Ciò che evidenzia l’intero assetto della riforma è la volontà di limitare il controllo di legalità attraverso il controllo politico della magistratura.
Noi diciamo che l’indipendenza dell’ordine giudiziario nel suo complesso e la obbligatorietà dell’azione penale non sono privilegi di categoria ma garanzie per tutti i cittadini e per la democrazia; e sorprende che l’Unione Camere Penali delinei una figura del Pm che tali garanzie contraddice.
Si tratta peraltro di principi che fanno dell’Italia un modello cui la Comunità Europea si ispira. Basti pensare alla raccomandazione del Consiglio d’Europa del 2000 sul tema “The Role of Public Prosecution in the Criminal Justice System” o, ancora, più recentemente alla Roma Chapter, approvata dal Consiglio Consultivo dei Pubblici Ministeri Europei nel 2014, che statuisce testualmente che: “L’indipendenza e l’autonomia del pubblico ministero costituiscono un corollario indispensabile dell’indipendenza del potere giudiziario. Pertanto, dovrebbe essere incoraggiata la tendenza generale a rafforzare l’indipendenza e l’effettiva autonomia del pubblico ministero”.
Ma diciamo ancora di più.
Riteniamo che sia arrivato il momento storico per superare la disciplina della incompatibilità tra funzioni su base regionale tanto più dopo l’ampliamento territoriale dei circondari dovuto alla riforma delle circoscrizioni giudiziarie; incompatibilità che, peraltro, non ha alcuna ragione di essere per il passaggio da funzioni giudicanti a quelle requirenti.
Risulta, infatti, evidente nella pratica giudiziaria di tutti i giorni – e gli avvocati ne sono ben consapevoli – che per evitare apparenze sconvenienti è sufficiente che le attuali limitazioni al cambio di funzioni venga ristretto, con i dovuti correttivi per le funzioni distrettuali, al medesimo circondario.Le restrizioni al passaggio di funzioni, introdotte dal d.lgs. n. 160/2006, come successivamente modificato dalla l. n. 111/2007, hanno fatto registrare un crollo della percentuale di mutamenti delle funzioni che, negli anni dal 2011 al 30 giugno 2016, ha interessato solo lo 0,83 % di requirenti e lo 0,21 % dei giudicanti sicché le funzioni possono ritenersi, nella sostanza, separate.

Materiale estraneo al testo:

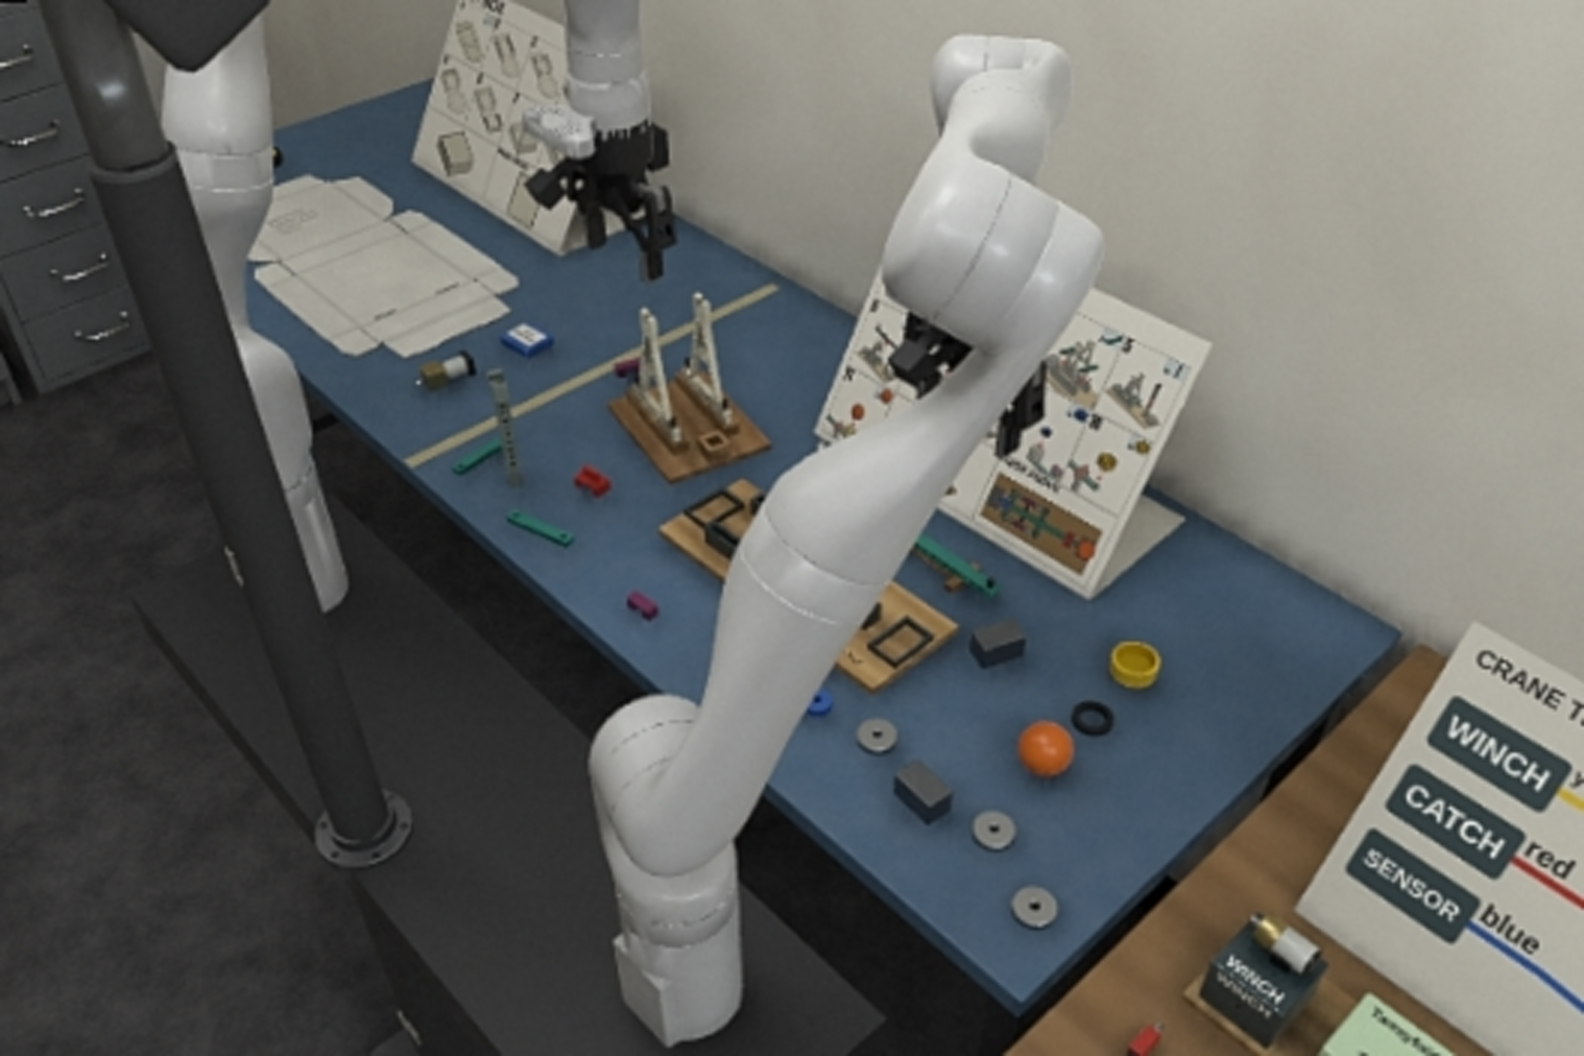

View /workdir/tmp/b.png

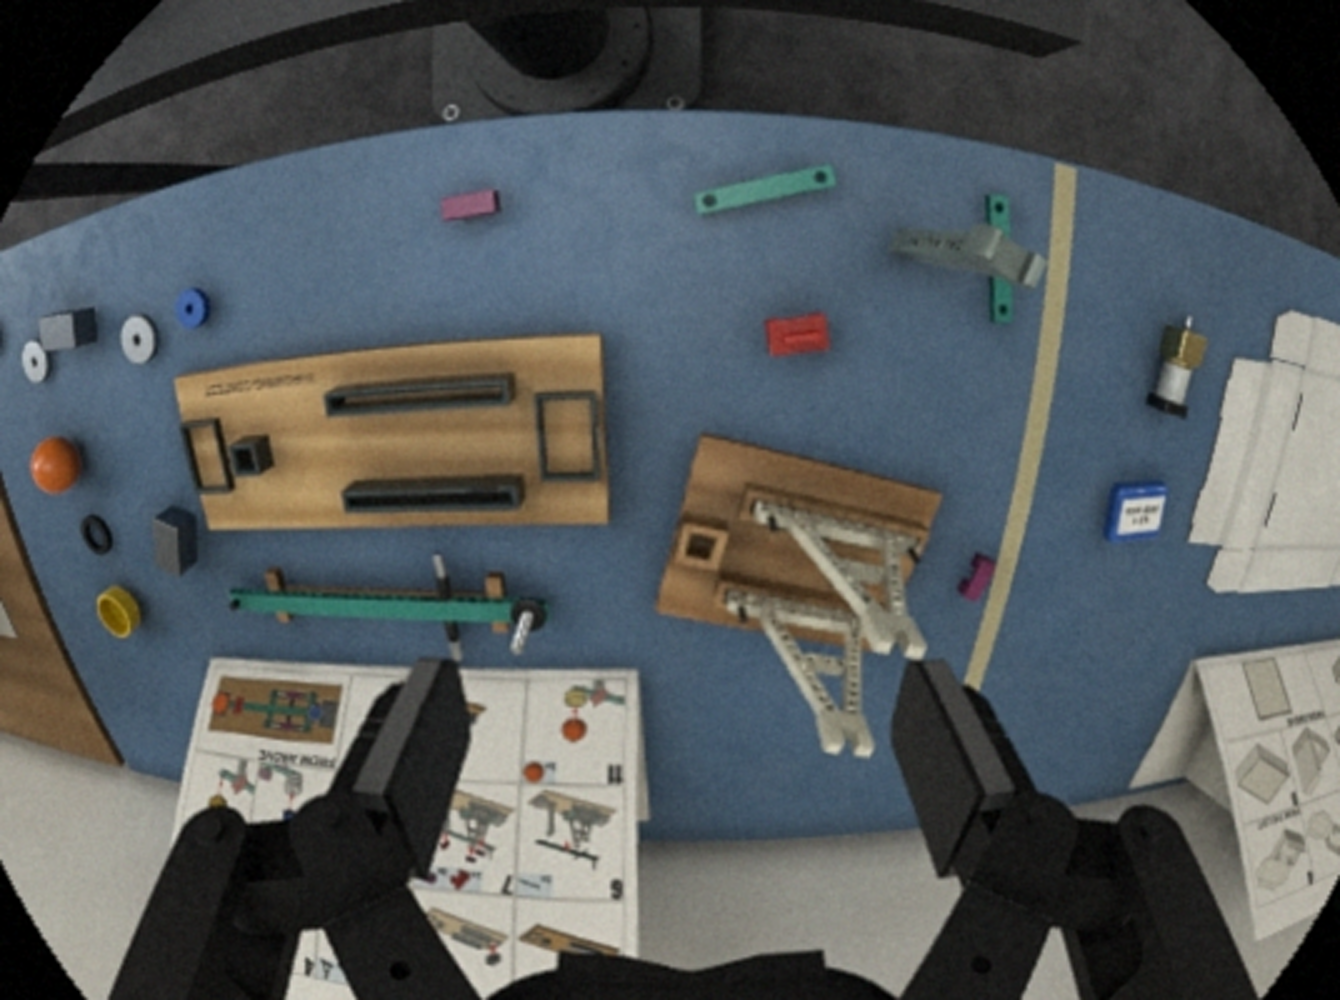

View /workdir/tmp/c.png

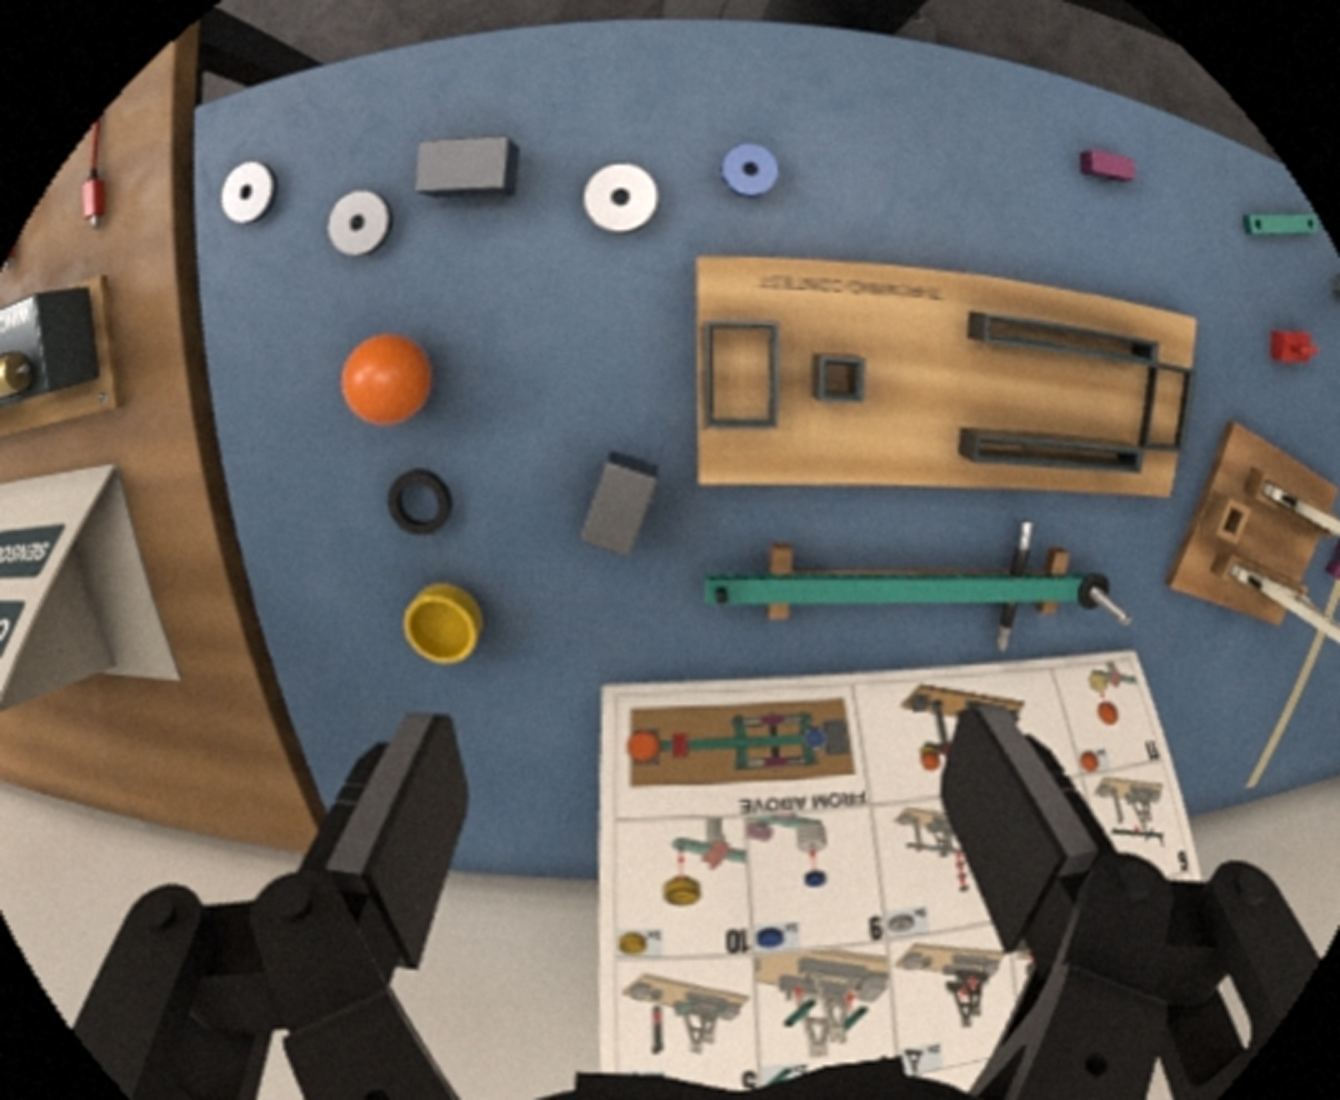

La formazione del PM non va limitata al solo aspetto della specializzazione nelle tecniche di indagine dovendo, invece, continuamente alimentarsi della cultura della giurisdizione. In tale prospettiva la tanto criticata e limitata “osmosi” tra le funzioni di giudice e di Pubblico Ministero continua a rappresentare una importante valvola per la valorizzazione della cultura della giurisdizione del Pubblico Ministero e, quindi, un valore.
Per queste ragioni esprimiamo la nostra ferma contrarietà alla proposta di legge costituzionale elaborata dall’Unione delle Camere Penali che, alterando i rapporti tra poteri dello Stato determina il sostanziale controllo della funzione giurisdizionale da parte della politica in tal modo finendo col fare delle disfunzioni di oggi la regola di domani.